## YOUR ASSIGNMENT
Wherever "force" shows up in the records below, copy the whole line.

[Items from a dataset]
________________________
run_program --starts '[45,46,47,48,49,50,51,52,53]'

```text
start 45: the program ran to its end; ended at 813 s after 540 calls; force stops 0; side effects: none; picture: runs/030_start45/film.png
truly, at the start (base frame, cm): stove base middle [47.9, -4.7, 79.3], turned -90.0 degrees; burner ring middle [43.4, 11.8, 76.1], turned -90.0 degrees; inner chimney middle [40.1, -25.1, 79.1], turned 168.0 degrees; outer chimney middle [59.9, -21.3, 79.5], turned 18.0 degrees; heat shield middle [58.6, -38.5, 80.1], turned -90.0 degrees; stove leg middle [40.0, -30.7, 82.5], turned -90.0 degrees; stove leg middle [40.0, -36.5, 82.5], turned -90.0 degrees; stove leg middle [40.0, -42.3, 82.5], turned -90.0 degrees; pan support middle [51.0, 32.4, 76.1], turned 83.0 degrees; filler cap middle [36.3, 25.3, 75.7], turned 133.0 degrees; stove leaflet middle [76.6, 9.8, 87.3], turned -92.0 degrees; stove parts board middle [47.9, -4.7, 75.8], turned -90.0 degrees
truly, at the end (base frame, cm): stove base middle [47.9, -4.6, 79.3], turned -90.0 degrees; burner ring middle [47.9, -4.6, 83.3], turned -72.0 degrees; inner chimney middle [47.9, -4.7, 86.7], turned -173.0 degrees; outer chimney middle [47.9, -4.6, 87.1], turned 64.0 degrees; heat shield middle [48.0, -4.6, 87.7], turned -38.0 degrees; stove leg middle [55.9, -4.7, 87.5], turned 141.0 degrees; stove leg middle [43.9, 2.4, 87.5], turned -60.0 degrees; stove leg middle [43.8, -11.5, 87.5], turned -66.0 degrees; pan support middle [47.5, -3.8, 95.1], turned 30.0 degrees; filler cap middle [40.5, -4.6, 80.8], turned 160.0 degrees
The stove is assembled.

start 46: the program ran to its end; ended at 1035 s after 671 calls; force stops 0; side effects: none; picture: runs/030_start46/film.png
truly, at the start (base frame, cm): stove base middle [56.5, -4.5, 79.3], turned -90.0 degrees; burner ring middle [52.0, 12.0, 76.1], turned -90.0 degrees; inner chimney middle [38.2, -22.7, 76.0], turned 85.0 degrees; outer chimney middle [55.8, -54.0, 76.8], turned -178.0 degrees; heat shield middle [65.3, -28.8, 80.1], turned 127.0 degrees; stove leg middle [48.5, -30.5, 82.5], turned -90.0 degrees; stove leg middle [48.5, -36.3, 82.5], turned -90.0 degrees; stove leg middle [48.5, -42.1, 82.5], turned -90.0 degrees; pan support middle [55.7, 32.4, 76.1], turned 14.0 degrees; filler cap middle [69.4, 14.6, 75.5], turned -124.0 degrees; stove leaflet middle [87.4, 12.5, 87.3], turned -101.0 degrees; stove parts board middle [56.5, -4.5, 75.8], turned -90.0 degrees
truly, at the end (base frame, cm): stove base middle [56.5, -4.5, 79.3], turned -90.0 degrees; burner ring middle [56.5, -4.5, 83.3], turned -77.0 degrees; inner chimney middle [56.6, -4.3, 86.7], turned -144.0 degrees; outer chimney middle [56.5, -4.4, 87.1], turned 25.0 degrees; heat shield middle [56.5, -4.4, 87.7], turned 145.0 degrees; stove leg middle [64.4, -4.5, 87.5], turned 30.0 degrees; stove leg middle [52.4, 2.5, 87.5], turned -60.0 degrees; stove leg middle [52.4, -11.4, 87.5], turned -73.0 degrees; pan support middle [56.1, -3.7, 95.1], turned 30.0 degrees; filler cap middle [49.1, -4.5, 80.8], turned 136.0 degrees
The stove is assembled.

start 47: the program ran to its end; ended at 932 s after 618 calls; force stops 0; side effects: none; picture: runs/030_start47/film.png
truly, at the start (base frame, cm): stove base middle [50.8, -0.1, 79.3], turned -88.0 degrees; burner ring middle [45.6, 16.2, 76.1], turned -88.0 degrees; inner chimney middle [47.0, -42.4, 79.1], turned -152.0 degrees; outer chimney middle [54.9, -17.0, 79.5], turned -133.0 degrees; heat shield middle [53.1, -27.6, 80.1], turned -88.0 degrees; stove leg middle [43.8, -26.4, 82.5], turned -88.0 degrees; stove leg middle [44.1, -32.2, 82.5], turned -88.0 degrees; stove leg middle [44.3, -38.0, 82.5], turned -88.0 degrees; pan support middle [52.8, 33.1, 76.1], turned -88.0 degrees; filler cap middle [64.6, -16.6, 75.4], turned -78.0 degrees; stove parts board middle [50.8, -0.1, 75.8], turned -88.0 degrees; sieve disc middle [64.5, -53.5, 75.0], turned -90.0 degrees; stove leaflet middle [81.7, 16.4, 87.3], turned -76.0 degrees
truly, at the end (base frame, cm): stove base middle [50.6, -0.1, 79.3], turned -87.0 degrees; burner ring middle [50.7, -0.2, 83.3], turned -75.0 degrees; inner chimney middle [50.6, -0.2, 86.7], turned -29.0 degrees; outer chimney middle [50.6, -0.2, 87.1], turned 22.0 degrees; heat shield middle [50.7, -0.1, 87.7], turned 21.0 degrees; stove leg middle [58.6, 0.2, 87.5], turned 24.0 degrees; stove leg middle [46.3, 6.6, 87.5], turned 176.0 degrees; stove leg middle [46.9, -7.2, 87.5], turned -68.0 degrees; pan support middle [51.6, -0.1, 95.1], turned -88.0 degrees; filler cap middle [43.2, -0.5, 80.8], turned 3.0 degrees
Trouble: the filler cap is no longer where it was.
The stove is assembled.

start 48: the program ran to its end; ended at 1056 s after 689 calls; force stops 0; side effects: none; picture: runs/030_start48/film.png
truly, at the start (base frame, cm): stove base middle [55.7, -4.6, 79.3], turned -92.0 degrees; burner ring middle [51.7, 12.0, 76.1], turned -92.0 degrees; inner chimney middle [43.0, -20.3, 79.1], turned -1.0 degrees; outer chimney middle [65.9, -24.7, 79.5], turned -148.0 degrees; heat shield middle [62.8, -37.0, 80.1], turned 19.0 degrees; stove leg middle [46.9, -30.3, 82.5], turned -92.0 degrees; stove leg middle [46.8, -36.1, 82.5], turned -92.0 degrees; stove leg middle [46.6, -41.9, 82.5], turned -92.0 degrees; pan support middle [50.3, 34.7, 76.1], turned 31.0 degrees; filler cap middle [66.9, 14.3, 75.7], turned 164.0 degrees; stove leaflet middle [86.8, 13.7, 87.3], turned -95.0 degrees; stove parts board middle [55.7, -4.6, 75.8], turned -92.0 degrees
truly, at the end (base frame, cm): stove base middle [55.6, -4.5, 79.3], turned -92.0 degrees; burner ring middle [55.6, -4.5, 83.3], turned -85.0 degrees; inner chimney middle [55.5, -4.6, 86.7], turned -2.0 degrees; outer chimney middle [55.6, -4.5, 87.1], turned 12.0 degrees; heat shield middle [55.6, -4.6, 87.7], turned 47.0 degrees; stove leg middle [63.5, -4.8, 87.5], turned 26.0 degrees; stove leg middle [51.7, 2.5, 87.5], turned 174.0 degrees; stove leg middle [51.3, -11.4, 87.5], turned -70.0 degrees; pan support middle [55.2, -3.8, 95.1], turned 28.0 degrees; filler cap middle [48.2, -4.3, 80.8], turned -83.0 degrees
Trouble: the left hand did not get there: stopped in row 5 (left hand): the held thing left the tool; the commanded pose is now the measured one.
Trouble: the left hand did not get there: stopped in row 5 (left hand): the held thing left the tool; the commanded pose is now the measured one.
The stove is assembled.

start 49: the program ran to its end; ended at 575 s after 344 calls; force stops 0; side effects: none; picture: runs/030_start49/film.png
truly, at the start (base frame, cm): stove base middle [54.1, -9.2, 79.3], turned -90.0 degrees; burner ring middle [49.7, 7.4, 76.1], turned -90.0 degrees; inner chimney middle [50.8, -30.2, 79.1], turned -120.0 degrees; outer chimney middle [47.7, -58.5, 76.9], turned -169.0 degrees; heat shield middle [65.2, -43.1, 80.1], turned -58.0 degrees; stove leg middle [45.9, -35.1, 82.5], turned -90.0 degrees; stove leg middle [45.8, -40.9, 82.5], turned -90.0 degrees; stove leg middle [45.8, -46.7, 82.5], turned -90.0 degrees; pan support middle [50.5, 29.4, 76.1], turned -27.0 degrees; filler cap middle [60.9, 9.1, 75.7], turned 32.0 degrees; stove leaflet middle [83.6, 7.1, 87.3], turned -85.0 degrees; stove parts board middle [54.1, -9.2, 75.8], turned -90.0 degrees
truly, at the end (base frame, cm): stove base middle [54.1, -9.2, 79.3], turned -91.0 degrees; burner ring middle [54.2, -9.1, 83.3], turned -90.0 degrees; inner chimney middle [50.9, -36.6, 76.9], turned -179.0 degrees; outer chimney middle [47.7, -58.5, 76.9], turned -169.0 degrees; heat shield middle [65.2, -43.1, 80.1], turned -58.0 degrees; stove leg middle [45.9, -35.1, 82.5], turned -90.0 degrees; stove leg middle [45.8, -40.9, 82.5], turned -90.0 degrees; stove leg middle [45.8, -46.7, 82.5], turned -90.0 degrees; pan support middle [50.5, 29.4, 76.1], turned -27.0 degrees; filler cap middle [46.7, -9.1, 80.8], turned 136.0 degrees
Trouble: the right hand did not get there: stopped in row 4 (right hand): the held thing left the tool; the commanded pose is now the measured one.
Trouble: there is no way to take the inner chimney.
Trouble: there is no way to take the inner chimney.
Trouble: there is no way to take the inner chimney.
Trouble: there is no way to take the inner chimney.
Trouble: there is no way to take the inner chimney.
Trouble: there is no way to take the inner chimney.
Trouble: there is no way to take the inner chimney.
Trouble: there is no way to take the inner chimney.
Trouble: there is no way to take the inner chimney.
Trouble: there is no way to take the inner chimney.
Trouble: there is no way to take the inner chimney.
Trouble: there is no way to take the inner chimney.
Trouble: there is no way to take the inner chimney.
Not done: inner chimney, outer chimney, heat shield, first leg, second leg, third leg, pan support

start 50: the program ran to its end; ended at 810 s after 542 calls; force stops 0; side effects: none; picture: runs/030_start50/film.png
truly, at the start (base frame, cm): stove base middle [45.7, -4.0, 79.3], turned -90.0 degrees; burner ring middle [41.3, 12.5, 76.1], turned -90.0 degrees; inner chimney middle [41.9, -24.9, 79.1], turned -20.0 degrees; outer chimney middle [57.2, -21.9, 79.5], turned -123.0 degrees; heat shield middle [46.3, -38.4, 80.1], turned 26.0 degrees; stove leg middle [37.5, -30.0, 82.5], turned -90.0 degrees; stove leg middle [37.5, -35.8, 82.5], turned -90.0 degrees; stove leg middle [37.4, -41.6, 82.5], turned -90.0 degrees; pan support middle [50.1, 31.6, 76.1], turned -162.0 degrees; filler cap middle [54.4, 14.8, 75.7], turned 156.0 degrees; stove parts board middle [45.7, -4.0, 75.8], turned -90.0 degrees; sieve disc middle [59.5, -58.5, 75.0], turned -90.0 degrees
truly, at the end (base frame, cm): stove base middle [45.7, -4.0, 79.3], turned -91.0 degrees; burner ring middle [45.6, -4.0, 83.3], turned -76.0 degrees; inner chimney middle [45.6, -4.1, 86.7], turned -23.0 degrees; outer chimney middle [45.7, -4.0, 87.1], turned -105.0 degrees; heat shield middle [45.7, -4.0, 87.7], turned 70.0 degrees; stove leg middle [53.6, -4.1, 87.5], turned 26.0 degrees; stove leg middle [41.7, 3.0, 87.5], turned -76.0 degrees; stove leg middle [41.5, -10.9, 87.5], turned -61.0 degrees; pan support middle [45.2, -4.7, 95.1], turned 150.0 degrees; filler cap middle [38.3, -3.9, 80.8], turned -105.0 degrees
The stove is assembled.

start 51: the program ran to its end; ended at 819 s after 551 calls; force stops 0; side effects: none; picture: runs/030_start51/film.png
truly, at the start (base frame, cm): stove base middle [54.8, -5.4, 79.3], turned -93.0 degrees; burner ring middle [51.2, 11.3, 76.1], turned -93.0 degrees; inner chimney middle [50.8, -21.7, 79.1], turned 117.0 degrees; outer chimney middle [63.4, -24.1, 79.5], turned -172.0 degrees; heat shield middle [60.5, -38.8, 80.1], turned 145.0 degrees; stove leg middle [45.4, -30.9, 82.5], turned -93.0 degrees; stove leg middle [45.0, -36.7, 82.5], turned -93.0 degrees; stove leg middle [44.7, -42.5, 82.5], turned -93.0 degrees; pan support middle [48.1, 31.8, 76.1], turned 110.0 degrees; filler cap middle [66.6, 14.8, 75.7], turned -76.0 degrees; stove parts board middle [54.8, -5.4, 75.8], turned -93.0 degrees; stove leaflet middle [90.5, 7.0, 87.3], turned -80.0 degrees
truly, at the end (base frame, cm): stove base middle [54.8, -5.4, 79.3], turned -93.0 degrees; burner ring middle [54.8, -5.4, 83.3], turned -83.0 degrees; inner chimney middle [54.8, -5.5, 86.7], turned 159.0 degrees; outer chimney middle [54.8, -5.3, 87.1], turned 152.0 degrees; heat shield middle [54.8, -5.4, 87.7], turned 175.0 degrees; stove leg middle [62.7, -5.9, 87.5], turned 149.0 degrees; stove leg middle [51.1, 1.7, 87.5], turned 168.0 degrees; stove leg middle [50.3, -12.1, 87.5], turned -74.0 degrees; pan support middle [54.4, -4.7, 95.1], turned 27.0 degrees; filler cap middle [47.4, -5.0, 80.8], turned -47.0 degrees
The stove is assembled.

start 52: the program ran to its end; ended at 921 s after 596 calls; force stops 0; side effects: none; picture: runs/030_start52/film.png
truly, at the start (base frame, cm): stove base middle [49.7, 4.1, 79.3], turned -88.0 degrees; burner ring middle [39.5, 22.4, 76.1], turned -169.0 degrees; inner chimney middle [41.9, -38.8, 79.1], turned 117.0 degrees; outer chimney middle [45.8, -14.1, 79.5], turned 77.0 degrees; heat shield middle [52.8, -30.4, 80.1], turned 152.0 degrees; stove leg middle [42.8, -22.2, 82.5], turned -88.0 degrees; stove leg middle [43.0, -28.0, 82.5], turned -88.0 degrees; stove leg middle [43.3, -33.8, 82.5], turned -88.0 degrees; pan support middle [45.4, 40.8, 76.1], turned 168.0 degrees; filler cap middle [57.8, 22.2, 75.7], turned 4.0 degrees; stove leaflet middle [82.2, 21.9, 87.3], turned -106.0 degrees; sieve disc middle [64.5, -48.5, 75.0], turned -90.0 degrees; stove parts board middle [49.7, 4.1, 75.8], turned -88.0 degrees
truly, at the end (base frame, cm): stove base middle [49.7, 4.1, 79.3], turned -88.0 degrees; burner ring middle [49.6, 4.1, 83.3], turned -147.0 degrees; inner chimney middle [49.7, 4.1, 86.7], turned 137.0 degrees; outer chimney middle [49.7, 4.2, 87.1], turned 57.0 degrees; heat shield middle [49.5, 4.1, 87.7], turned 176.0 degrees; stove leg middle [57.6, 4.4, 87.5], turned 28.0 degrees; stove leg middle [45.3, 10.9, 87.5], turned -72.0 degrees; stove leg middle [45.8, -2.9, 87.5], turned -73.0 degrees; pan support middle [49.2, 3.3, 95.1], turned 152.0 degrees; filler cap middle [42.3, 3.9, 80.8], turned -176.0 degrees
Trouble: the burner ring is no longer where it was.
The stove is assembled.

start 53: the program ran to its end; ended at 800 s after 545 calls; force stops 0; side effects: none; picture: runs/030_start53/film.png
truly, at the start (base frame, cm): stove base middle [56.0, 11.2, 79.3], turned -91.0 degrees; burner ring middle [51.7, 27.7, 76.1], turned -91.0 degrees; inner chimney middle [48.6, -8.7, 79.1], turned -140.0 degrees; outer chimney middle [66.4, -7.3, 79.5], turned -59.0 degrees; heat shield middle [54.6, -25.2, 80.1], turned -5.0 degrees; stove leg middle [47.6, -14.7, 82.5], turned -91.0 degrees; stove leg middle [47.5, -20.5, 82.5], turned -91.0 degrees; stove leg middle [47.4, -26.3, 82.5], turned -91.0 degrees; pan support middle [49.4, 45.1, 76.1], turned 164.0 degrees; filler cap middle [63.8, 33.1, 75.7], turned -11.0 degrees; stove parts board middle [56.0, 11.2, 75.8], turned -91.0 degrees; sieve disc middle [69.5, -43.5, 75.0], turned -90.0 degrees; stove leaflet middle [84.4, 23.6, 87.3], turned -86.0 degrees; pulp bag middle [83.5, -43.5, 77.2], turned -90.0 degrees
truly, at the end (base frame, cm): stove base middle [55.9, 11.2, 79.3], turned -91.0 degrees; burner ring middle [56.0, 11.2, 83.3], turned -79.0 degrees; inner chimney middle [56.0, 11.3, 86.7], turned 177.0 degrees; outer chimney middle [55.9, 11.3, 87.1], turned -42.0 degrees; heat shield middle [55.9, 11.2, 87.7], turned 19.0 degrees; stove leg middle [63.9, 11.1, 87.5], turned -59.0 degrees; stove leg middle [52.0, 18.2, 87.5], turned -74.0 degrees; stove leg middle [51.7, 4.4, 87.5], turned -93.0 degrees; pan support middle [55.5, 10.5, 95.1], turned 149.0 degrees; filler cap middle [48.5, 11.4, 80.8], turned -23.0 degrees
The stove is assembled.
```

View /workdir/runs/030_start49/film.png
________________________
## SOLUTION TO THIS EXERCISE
start 45: the program ran to its end; ended at 813 s after 540 calls; force stops 0; side effects: none; picture: runs/030_start45/film.png
start 46: the program ran to its end; ended at 1035 s after 671 calls; force stops 0; side effects: none; picture: runs/030_start46/film.png
start 47: the program ran to its end; ended at 932 s after 618 calls; force stops 0; side effects: none; picture: runs/030_start47/film.png
start 48: the program ran to its end; ended at 1056 s after 689 calls; force stops 0; side effects: none; picture: runs/030_start48/film.png
start 49: the program ran to its end; ended at 575 s after 344 calls; force stops 0; side effects: none; picture: runs/030_start49/film.png
start 50: the program ran to its end; ended at 810 s after 542 calls; force stops 0; side effects: none; picture: runs/030_start50/film.png
start 51: the program ran to its end; ended at 819 s after 551 calls; force stops 0; side effects: none; picture: runs/030_start51/film.png
start 52: the program ran to its end; ended at 921 s after 596 calls; force stops 0; side effects: none; picture: runs/030_start52/film.png
start 53: the program ran to its end; ended at 800 s after 545 calls; force stops 0; side effects: none; picture: runs/030_start53/film.png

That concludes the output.